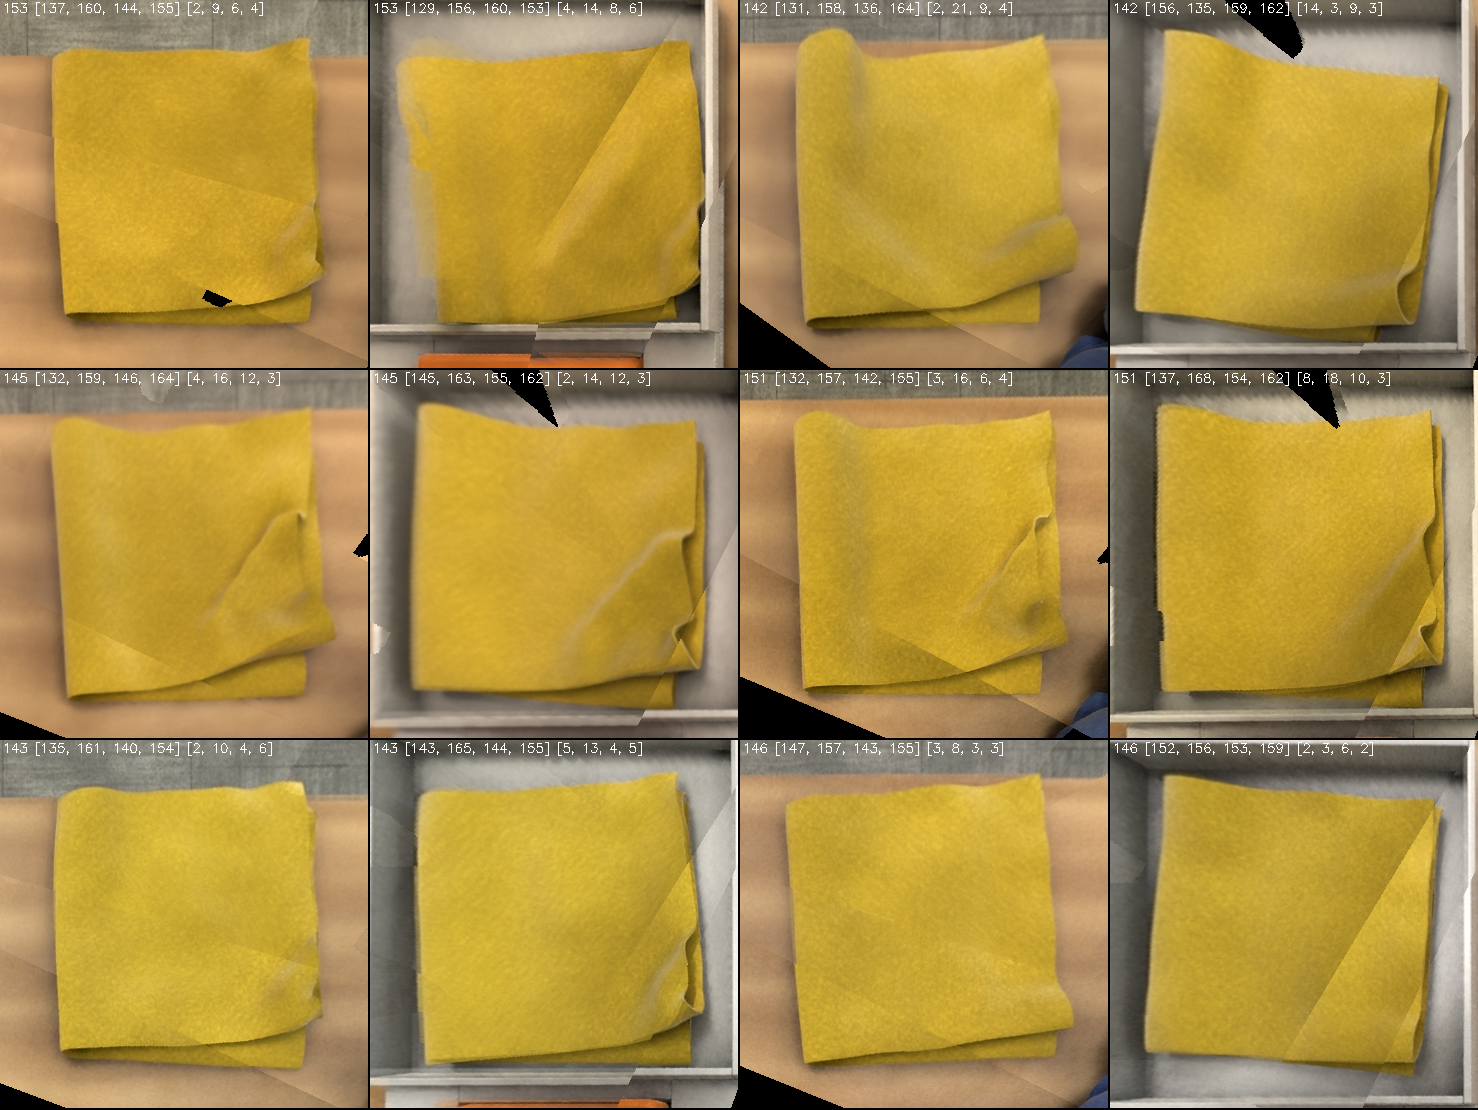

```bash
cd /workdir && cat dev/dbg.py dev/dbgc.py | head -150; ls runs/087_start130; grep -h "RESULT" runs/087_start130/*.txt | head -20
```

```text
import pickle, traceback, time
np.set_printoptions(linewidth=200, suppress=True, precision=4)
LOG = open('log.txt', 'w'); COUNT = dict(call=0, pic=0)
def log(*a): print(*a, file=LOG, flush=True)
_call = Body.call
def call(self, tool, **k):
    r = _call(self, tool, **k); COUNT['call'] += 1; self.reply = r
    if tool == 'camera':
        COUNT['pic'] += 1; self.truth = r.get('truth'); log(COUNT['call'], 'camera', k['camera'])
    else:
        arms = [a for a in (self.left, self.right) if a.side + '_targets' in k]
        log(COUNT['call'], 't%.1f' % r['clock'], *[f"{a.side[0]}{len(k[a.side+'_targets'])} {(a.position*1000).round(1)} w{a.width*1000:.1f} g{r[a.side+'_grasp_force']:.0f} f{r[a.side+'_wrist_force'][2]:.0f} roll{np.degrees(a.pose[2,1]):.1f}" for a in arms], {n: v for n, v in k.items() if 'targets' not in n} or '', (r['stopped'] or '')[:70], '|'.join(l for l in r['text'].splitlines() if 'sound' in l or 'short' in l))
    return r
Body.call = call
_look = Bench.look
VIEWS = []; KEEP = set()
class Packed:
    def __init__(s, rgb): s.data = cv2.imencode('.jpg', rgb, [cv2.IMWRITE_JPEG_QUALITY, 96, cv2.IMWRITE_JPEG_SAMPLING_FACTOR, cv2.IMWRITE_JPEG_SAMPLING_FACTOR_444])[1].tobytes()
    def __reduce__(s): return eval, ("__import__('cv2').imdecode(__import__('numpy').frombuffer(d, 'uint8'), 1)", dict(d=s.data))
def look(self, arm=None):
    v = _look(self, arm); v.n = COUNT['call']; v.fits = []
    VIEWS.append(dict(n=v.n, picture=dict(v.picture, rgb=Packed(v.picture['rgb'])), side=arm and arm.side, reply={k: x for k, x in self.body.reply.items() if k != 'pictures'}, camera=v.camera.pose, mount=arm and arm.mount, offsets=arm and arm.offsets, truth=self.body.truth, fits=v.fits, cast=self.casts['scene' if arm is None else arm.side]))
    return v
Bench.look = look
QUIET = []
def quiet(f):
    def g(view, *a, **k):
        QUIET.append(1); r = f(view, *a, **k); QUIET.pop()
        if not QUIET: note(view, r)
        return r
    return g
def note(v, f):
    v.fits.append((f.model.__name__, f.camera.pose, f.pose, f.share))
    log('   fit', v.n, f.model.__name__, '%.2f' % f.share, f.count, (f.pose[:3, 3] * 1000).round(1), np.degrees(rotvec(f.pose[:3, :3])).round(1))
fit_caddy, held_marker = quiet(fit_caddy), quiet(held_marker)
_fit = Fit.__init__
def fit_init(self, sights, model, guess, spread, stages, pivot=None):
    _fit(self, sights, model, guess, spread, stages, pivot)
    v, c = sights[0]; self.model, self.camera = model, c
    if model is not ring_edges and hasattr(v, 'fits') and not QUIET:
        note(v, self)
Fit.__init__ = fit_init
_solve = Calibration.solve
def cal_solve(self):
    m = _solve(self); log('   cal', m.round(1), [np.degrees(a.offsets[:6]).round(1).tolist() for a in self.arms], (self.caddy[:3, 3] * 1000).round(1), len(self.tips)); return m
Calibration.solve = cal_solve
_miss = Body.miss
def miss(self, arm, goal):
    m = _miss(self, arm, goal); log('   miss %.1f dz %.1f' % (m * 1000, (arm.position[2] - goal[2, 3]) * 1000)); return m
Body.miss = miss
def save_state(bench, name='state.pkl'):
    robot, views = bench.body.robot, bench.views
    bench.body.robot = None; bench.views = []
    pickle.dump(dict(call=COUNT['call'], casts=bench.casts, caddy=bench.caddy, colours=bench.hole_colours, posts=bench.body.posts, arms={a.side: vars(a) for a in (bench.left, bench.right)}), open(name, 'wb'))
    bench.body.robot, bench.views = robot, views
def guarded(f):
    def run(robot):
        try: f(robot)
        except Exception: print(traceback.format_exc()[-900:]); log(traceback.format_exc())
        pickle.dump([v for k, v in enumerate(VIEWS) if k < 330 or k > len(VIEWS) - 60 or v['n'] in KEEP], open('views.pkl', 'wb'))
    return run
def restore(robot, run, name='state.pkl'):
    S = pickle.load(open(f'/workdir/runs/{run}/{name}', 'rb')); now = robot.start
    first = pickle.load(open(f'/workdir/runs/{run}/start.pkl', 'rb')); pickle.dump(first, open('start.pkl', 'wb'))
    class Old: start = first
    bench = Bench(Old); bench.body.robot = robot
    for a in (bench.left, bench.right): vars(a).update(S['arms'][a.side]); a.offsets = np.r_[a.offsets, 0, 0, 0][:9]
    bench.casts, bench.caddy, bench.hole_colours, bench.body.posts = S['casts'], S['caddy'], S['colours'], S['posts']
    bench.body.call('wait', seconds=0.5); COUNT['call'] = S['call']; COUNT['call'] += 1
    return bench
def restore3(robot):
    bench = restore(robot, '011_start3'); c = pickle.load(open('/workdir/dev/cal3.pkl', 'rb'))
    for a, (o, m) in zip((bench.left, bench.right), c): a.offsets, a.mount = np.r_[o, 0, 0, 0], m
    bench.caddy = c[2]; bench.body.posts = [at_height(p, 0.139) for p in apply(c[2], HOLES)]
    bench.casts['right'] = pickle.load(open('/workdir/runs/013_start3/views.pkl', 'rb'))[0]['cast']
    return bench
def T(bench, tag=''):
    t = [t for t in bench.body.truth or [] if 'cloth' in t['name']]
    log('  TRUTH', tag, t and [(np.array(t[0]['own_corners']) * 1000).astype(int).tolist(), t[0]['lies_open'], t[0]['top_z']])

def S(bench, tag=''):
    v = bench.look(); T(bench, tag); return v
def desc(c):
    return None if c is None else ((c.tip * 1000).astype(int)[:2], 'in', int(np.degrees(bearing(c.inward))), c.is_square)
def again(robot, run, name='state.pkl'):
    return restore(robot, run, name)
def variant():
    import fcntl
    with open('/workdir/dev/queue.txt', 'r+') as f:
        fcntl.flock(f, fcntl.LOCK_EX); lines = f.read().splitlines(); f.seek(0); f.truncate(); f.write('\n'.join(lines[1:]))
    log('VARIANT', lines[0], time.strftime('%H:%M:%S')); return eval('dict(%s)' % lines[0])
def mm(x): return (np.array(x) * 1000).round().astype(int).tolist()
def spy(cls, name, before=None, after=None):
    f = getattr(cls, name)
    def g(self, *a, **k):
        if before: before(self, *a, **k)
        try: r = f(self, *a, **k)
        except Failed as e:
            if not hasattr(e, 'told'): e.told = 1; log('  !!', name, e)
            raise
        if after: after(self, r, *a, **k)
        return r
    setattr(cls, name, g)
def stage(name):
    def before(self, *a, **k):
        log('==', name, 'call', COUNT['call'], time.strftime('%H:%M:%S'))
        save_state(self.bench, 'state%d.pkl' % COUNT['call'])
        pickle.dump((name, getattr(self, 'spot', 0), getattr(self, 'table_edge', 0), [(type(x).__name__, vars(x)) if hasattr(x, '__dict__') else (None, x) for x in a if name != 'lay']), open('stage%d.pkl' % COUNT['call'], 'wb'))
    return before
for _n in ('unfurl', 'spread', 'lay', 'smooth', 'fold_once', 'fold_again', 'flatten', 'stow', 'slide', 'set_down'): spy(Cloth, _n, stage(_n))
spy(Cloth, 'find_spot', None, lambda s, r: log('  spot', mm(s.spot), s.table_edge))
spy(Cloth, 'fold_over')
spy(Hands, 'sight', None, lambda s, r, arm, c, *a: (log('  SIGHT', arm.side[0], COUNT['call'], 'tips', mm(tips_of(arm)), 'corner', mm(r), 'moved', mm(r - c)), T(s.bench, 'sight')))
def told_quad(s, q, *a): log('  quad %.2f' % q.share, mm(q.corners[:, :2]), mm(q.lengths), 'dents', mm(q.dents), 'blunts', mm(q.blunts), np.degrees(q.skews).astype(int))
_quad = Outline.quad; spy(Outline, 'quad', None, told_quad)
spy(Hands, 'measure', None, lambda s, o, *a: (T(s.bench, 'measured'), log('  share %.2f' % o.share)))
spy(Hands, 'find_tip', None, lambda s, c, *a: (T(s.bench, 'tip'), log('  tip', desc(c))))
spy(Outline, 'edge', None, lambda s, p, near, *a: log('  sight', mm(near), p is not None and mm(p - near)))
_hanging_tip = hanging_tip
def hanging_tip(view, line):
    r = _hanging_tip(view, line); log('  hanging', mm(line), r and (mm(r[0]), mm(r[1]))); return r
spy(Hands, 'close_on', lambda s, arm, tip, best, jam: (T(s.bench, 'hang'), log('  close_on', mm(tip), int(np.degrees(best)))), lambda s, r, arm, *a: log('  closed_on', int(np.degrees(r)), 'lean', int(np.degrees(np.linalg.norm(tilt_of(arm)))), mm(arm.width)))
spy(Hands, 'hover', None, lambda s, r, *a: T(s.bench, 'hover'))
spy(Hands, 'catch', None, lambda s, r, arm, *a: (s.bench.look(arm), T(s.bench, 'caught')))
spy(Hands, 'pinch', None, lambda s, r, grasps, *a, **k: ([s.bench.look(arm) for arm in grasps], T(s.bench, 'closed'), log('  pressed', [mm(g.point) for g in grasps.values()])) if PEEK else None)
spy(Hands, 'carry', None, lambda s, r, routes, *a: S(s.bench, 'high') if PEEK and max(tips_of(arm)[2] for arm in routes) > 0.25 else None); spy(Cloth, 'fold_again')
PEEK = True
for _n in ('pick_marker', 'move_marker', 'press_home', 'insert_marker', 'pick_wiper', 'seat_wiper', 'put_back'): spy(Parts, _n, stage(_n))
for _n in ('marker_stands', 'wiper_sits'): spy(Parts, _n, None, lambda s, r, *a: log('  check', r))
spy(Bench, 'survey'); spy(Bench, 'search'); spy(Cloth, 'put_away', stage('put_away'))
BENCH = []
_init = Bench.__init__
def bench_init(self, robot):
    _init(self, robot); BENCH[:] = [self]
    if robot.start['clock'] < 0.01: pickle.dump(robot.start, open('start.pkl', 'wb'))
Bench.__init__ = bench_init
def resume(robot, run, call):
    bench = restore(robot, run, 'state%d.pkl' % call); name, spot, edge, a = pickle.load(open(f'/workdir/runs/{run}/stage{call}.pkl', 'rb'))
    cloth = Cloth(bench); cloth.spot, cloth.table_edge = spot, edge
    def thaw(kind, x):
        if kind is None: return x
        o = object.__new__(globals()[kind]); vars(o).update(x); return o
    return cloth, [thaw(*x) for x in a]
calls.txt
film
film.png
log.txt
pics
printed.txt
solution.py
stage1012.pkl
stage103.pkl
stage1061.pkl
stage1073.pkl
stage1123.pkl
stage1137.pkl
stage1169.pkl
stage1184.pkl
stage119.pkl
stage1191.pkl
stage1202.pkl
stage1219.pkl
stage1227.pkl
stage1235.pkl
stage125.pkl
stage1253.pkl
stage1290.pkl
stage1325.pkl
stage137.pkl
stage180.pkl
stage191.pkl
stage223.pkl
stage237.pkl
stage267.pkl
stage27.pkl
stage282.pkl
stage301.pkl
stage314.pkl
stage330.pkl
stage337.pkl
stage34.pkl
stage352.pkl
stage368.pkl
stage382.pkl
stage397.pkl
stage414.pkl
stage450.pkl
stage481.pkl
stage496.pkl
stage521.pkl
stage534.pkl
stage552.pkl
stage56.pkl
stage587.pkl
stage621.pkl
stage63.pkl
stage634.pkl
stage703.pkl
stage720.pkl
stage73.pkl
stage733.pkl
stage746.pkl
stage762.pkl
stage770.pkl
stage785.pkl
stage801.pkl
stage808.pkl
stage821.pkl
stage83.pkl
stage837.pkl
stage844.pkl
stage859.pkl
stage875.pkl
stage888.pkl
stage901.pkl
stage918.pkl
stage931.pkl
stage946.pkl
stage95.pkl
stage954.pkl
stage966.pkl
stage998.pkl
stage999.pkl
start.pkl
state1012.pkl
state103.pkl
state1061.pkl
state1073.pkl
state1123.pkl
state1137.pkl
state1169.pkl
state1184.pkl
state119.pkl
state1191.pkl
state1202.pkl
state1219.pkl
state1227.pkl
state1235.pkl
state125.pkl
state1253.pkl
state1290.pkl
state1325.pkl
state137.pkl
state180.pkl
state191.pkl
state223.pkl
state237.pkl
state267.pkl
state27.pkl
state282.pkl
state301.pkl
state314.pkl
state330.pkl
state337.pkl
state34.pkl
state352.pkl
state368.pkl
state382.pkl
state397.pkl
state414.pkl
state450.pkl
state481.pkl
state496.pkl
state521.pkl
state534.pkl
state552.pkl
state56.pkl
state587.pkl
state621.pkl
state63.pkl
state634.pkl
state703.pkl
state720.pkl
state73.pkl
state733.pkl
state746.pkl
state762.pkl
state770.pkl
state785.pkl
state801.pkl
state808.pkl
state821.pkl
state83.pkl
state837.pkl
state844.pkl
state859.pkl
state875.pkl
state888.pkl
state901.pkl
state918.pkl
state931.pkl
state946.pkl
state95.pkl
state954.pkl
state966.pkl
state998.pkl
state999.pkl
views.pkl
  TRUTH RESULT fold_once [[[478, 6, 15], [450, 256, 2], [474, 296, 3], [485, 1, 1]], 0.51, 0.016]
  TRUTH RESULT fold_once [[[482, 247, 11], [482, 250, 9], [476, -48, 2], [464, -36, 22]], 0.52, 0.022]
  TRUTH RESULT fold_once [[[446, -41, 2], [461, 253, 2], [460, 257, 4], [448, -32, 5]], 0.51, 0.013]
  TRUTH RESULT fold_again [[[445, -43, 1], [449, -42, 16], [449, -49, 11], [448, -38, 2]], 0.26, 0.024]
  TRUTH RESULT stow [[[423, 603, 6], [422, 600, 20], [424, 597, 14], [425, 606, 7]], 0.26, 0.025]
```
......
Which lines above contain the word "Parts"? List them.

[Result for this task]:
for _n in ('pick_marker', 'move_marker', 'press_home', 'insert_marker', 'pick_wiper', 'seat_wiper', 'put_back'): spy(Parts, _n, stage(_n))
for _n in ('marker_stands', 'wiper_sits'): spy(Parts, _n, None, lambda s, r, *a: log('  check', r))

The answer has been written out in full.